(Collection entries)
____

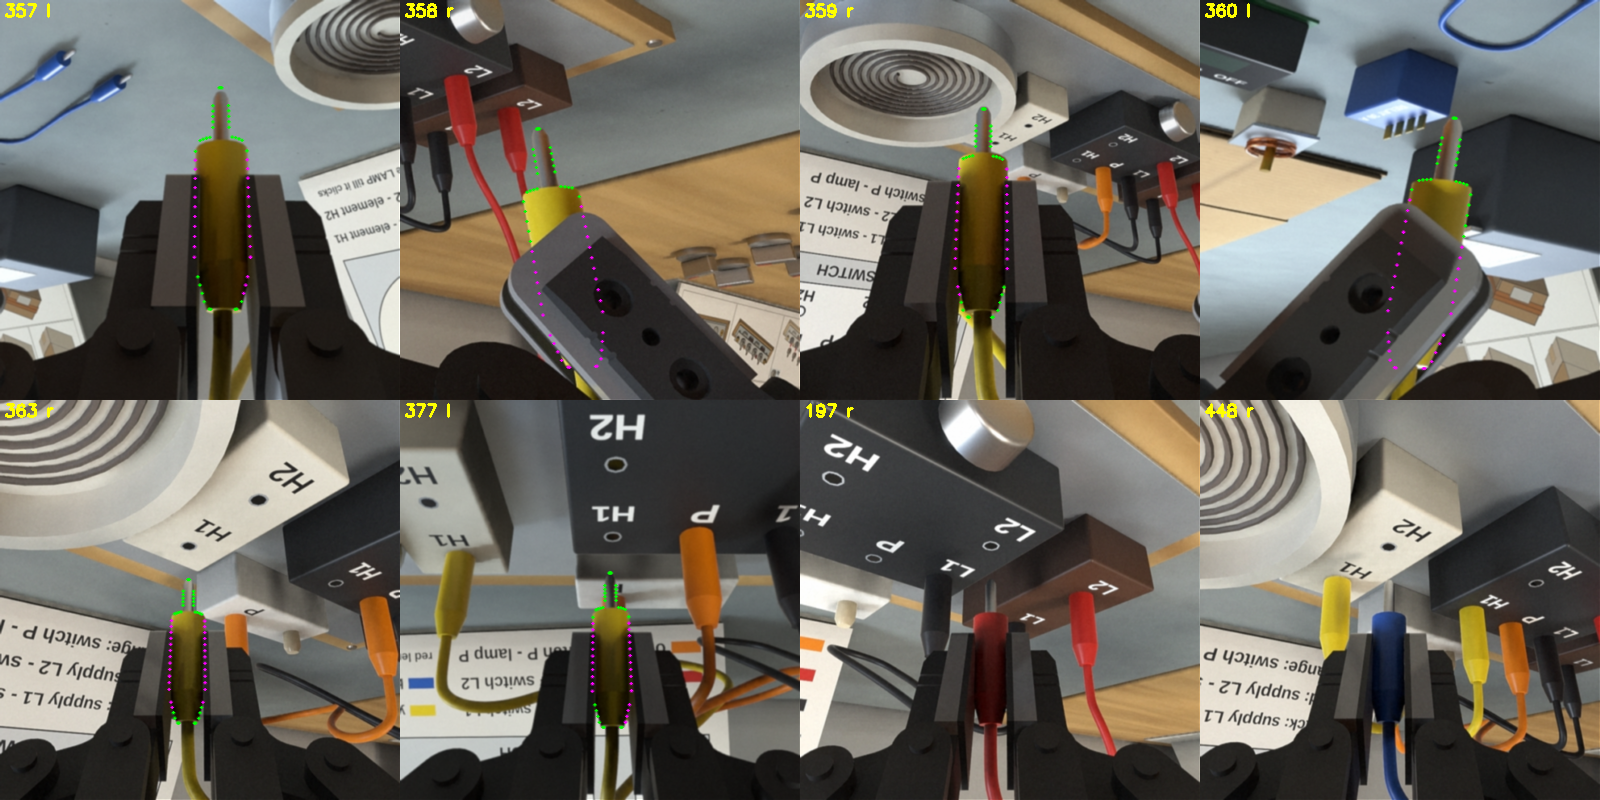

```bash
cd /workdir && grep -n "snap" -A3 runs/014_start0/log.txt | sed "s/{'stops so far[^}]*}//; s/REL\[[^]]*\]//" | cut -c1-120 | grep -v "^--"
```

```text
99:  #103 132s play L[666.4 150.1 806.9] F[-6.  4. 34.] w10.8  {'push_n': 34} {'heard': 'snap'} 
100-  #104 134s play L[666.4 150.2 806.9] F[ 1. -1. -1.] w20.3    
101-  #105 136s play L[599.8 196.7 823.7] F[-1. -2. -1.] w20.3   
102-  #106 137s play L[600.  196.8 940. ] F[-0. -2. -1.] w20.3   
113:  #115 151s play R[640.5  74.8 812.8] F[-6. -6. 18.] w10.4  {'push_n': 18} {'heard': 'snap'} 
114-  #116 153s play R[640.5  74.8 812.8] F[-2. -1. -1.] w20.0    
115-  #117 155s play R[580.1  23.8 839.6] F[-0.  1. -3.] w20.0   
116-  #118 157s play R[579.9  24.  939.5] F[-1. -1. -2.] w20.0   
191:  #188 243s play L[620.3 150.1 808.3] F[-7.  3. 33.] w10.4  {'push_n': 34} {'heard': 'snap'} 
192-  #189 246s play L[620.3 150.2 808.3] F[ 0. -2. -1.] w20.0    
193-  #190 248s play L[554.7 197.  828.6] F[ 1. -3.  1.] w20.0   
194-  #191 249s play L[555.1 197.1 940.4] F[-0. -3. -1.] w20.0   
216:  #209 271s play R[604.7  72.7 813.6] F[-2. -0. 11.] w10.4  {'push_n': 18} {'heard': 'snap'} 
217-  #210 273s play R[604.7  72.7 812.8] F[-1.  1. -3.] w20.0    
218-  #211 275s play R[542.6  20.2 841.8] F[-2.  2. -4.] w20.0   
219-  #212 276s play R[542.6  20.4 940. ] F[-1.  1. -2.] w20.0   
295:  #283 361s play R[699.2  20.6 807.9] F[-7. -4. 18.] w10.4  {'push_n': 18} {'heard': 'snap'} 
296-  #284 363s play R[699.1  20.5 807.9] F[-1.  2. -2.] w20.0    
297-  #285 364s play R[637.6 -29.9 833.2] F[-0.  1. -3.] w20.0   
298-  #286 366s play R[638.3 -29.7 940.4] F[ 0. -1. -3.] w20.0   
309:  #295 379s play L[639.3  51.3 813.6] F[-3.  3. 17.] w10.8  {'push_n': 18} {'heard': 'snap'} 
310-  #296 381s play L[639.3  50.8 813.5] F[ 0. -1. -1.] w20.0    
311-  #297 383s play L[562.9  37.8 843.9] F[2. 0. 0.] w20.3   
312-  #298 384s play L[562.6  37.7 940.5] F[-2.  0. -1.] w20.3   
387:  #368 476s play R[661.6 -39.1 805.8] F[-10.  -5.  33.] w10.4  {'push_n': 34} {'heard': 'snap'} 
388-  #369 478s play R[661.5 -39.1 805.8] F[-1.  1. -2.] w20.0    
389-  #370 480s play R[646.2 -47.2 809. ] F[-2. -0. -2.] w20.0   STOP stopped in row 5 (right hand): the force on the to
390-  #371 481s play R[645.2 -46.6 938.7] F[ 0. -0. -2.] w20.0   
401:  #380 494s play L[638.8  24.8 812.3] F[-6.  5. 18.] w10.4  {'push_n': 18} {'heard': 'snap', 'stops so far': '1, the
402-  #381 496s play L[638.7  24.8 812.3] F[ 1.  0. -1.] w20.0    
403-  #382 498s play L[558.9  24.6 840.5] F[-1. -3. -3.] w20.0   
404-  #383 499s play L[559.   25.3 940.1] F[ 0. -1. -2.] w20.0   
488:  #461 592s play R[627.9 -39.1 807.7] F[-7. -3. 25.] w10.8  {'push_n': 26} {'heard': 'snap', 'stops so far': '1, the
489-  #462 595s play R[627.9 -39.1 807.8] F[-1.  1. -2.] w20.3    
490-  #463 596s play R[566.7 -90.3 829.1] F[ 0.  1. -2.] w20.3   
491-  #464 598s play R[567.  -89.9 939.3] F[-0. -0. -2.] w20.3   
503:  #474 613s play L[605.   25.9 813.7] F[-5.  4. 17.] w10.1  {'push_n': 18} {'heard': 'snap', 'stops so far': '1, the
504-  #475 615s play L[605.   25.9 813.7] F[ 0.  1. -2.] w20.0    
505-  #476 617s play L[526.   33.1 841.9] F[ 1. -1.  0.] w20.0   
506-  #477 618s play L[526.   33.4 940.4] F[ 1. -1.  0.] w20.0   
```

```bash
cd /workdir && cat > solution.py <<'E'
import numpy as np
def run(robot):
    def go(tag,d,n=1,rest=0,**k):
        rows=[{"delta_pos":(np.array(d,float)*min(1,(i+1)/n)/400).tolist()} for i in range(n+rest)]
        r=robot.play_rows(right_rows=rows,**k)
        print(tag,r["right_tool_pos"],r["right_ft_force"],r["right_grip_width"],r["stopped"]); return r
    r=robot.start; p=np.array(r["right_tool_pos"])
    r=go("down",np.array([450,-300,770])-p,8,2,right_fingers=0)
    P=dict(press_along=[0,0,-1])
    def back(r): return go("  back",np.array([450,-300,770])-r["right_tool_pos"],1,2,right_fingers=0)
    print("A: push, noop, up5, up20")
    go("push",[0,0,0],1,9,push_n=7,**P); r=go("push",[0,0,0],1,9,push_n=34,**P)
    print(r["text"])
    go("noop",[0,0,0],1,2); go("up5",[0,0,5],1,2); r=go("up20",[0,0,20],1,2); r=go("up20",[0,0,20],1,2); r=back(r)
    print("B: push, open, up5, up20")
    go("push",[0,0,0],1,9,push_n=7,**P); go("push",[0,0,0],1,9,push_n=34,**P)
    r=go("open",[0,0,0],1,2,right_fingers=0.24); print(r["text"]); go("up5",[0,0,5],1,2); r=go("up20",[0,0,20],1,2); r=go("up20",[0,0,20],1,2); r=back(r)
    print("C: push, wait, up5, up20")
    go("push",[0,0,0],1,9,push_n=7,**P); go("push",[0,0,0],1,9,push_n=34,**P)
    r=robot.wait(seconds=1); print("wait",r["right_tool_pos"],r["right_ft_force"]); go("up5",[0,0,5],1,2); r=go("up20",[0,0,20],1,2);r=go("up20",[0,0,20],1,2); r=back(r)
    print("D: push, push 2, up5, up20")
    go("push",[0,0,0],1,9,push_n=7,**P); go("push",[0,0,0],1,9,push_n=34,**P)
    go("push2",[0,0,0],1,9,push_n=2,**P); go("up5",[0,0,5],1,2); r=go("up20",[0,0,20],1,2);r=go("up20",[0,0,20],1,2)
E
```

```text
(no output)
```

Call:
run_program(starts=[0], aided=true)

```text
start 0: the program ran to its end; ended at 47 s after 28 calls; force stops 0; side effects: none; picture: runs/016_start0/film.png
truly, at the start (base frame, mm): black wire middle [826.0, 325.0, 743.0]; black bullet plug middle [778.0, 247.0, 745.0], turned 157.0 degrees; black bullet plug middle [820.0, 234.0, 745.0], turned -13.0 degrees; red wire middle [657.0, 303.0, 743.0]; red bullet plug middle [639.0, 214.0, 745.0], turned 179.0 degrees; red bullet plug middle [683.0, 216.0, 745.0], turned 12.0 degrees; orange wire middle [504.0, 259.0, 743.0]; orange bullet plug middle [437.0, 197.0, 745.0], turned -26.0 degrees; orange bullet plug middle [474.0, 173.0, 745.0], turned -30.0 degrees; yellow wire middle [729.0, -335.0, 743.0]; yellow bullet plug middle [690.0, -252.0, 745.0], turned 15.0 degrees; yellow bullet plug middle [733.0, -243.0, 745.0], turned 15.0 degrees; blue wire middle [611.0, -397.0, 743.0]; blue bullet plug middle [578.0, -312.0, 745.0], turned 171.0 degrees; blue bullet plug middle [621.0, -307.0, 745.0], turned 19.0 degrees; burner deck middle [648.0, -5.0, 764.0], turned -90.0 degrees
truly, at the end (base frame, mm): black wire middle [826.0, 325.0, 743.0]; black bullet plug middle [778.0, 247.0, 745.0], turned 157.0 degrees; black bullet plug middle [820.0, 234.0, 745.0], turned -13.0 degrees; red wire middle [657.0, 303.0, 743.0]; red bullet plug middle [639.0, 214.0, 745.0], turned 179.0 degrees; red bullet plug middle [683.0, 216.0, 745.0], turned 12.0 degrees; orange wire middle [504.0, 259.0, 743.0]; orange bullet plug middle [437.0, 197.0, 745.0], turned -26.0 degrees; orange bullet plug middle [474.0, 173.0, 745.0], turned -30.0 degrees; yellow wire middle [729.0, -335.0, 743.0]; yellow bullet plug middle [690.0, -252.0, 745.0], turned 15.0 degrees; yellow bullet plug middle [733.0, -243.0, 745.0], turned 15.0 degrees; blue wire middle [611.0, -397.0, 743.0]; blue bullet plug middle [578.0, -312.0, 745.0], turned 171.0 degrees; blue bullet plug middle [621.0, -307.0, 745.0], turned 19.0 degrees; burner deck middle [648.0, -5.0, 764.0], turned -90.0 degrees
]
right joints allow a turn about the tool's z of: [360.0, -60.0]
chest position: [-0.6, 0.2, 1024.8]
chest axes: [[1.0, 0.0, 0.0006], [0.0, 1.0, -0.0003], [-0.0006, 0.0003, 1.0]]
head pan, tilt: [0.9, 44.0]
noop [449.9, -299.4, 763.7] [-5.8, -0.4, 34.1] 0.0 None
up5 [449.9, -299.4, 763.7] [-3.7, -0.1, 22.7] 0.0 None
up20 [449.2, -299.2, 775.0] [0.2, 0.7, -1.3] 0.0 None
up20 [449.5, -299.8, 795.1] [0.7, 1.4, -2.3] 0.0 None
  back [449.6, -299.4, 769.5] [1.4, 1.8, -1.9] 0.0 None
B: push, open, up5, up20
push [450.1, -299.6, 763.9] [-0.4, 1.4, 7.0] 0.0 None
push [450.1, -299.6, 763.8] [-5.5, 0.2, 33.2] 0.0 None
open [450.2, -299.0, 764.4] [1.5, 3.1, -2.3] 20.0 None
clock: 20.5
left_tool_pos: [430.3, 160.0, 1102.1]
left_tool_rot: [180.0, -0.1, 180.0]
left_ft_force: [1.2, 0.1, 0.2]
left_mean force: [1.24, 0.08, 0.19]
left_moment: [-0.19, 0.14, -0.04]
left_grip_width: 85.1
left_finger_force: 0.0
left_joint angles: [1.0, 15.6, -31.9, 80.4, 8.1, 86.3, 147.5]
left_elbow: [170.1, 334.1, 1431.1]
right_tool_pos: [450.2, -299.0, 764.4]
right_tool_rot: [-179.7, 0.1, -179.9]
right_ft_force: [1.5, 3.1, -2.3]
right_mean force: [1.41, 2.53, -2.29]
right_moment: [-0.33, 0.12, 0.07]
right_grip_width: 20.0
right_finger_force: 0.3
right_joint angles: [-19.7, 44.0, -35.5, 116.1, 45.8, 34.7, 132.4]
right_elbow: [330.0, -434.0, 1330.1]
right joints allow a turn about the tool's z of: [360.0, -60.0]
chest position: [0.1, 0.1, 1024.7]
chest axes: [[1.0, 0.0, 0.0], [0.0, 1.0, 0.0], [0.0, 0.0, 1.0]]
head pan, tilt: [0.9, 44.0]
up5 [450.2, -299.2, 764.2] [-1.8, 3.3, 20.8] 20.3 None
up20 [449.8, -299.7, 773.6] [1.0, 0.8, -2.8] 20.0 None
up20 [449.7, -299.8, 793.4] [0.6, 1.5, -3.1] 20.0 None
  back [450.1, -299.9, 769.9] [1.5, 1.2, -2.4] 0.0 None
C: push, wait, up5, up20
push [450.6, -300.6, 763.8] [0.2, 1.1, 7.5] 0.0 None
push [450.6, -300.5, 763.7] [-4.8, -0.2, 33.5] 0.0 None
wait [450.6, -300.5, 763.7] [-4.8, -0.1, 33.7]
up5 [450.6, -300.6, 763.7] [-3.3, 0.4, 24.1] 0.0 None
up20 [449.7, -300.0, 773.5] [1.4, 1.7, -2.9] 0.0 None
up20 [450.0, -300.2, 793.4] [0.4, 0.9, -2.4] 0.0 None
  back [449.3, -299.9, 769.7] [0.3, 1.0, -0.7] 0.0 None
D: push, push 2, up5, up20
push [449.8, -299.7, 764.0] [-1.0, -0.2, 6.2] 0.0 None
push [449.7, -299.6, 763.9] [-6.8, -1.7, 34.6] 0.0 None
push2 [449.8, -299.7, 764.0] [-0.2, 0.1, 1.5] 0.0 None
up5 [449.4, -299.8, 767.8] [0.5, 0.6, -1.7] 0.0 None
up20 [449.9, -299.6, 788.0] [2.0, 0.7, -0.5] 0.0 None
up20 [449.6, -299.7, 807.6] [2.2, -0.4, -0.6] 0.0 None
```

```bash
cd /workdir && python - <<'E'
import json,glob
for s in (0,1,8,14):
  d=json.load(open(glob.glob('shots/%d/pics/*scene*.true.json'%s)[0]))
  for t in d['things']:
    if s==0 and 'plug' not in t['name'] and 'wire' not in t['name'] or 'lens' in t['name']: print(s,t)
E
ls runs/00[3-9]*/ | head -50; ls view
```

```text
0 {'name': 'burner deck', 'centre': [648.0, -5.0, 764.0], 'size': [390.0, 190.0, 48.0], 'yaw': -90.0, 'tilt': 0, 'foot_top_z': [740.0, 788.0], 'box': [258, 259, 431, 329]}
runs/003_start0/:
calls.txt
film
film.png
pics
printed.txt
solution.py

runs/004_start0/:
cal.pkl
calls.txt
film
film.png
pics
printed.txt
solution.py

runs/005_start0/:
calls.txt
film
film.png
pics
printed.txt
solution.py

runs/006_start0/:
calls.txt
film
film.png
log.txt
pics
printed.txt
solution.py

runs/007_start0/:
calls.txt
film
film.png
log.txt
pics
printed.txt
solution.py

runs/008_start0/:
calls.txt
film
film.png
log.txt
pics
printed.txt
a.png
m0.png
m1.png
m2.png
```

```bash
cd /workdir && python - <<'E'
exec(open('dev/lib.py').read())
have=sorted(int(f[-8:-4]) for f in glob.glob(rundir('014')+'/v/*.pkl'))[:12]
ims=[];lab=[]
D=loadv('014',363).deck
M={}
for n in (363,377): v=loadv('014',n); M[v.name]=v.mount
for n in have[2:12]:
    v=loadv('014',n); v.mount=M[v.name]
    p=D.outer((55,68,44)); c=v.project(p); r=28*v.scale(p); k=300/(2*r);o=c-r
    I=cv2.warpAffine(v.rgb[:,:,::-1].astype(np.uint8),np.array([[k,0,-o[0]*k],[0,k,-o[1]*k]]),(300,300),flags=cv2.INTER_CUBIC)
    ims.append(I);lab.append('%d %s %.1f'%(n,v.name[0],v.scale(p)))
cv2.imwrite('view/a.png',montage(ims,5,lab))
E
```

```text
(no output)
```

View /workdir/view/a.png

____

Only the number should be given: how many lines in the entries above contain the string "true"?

2